New York Times columnist and editorial board member delivers a slim book for aspiring writers, offering saws and sense, wisdom and waggery, biases and biting sarcasm.

Klinkenborg (Timothy; or, Notes of an Abject Reptile, 2006), who’s taught for decades, endeavors to keep things simple in his prose, and he urges other writers to do the same. (Note: He despises abuses of the word as, as he continually reminds readers.) In the early sections, the author ignores traditional paragraphing so that the text resembles a long free-verse poem. He urges readers to use short, clear sentences and to make sure each one is healthy before moving on; notes that it’s acceptable to start sentences with and and but; sees benefits in diagramming sentences; stresses that all writing is revision; periodically blasts the formulaic writing that many (most?) students learn in school; argues that knowing where you’re headed before you begin might be good for a vacation, but not for a piece of writing; and believes that writers must trust readers more, and trust themselves.

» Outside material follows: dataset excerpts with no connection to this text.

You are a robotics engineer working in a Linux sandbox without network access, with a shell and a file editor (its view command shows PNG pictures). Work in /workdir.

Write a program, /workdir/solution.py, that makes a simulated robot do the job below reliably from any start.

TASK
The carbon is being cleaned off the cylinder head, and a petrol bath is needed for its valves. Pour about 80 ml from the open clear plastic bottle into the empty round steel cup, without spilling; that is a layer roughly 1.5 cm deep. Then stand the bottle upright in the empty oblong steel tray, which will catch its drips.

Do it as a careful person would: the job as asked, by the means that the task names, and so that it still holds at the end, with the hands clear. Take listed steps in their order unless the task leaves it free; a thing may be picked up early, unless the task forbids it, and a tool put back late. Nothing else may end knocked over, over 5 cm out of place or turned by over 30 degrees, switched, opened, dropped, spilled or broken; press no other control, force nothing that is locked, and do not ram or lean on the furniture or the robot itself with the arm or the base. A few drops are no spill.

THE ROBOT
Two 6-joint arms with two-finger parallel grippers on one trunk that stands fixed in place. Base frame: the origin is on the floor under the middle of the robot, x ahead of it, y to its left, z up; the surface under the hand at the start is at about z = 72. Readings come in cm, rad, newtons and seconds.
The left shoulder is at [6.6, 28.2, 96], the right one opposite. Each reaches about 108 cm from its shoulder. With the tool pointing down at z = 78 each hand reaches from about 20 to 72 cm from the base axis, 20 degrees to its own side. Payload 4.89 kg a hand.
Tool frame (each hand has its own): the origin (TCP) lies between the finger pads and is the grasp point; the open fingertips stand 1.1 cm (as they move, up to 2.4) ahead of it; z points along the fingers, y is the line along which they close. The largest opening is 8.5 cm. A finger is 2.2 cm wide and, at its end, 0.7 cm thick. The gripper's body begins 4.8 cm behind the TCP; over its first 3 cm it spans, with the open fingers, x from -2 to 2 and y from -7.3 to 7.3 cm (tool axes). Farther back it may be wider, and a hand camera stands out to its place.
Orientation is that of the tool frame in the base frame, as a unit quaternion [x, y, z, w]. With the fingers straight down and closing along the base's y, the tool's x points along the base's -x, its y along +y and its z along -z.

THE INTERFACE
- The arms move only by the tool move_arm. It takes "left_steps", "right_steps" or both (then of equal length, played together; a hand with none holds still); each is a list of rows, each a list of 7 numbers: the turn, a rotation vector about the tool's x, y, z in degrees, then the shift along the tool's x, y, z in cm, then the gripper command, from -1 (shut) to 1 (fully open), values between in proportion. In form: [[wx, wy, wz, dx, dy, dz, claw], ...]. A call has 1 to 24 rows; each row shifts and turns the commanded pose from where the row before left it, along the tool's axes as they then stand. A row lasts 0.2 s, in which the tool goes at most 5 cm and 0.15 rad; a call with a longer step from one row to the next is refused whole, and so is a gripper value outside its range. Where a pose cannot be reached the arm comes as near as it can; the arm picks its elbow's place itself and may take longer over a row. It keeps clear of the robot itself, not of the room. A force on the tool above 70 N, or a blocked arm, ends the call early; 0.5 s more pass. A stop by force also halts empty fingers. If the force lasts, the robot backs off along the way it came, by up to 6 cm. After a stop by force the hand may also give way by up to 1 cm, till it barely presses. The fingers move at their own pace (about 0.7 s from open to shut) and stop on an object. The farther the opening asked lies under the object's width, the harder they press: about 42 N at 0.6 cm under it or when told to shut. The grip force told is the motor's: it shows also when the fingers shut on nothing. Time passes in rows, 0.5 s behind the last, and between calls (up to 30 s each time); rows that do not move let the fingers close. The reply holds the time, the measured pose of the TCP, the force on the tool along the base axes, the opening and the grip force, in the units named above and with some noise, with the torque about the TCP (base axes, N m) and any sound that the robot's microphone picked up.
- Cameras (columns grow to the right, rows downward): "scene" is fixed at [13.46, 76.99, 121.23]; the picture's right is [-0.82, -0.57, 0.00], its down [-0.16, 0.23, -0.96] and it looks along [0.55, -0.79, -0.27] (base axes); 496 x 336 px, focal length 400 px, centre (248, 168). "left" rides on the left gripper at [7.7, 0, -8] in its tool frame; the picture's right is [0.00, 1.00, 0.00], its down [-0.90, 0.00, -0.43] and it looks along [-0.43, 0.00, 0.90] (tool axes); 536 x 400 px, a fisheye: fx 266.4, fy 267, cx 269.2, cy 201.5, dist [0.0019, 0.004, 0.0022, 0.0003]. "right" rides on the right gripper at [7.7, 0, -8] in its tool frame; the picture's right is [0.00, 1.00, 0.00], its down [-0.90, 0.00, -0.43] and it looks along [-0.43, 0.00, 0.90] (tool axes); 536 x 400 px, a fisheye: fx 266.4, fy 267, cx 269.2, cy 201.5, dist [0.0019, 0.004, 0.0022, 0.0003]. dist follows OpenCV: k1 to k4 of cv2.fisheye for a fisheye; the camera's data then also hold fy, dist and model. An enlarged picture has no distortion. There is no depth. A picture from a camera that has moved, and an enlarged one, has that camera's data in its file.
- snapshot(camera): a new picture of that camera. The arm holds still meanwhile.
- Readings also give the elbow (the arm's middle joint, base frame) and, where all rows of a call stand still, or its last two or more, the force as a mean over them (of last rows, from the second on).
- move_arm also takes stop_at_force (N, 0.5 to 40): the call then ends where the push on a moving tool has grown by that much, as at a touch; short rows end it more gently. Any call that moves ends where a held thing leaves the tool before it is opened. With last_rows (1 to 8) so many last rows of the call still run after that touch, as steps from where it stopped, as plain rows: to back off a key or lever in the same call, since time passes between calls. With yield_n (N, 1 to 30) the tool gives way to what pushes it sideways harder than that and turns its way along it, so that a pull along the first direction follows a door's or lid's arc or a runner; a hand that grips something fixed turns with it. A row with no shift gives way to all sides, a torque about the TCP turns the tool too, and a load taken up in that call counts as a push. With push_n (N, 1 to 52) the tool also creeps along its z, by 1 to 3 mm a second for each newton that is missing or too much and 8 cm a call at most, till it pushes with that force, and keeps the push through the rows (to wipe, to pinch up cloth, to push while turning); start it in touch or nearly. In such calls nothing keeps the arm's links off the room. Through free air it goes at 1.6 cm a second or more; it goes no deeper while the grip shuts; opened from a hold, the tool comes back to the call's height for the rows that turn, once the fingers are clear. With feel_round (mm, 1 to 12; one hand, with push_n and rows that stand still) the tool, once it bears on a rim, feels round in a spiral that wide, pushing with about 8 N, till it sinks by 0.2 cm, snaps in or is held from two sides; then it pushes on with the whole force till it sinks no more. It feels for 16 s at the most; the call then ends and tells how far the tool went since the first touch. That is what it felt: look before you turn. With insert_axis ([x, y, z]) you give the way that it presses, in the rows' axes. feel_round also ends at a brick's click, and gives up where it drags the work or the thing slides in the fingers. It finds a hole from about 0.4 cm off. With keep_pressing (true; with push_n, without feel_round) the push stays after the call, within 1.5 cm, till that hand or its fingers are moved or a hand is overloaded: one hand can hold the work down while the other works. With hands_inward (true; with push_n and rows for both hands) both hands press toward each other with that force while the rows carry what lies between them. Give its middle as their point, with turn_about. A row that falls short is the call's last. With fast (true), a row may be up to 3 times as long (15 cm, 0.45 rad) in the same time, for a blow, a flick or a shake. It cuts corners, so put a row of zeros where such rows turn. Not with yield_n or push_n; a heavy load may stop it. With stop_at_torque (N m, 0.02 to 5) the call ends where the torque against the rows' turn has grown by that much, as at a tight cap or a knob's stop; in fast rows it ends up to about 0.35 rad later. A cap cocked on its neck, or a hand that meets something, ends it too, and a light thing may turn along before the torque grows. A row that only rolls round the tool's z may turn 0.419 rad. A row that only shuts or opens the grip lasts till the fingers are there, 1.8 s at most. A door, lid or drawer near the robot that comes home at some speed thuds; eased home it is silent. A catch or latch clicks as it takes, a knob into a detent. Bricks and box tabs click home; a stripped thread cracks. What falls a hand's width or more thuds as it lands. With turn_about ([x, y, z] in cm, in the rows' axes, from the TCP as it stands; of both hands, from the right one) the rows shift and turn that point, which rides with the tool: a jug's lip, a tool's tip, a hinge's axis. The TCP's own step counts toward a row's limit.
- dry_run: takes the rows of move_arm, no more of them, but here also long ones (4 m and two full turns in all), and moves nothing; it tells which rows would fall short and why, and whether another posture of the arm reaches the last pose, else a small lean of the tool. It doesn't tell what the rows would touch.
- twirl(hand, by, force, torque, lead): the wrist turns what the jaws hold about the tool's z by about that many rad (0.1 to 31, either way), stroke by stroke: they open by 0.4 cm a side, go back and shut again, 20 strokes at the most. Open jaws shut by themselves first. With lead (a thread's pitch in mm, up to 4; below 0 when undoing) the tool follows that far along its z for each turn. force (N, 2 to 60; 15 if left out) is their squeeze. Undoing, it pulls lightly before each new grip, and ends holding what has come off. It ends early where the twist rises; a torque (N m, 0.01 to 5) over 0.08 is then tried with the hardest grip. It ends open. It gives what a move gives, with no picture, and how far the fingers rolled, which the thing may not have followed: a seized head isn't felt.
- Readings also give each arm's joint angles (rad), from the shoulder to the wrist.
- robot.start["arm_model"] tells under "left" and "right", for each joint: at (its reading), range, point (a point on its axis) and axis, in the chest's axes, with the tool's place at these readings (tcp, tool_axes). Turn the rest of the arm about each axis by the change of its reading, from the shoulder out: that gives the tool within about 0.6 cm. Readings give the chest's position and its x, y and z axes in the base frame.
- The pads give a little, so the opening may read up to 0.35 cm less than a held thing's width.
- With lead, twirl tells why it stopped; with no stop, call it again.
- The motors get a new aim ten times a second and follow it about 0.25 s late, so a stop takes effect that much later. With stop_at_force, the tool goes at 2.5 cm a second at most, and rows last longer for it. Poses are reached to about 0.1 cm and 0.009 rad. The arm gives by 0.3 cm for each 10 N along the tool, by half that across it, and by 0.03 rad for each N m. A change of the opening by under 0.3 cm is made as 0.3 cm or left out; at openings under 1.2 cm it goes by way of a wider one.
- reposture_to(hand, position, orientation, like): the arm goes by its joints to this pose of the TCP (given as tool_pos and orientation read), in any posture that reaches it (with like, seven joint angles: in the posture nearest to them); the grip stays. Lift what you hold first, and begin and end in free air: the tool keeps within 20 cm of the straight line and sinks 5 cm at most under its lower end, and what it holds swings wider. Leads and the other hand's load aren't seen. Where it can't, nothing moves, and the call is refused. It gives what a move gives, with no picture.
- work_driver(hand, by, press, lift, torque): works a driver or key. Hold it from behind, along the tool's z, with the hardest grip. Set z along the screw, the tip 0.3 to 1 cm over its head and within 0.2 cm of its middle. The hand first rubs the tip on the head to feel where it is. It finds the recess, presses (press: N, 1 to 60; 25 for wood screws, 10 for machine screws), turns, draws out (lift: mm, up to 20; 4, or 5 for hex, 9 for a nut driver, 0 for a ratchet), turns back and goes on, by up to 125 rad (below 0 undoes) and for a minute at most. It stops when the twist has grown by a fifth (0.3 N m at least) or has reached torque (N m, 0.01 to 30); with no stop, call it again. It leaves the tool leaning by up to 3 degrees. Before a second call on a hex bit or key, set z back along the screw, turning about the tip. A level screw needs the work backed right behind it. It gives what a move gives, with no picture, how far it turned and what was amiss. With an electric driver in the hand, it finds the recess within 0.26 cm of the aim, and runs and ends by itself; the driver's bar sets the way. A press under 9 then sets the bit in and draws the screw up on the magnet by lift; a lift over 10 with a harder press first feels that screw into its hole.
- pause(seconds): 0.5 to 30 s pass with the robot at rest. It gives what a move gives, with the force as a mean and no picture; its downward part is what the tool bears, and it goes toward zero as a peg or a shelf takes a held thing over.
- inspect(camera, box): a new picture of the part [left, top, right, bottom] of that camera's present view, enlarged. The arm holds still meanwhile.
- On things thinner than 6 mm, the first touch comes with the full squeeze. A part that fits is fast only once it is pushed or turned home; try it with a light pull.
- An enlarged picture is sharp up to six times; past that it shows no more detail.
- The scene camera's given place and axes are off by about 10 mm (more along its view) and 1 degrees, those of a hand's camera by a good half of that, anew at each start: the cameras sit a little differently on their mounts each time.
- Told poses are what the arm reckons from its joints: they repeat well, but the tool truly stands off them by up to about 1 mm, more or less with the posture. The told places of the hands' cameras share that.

Most of Klinkenborg’s advice is neither radical nor especially profound (“Turn to the poets. / Learn from them”), and the text suffers from a corrosive fallacy: that if his strategies work for him they will work for all. The final fifth of the text includes some passages from writers he admires (McPhee, Oates, Cheever) and some of his students’ awkward sentences, which he treats analytically but sometimes with a surprising sarcasm that veers near meanness. He includes examples of students’ dangling modifiers, malapropisms, errors of pronoun agreement, wordiness and other mistakes.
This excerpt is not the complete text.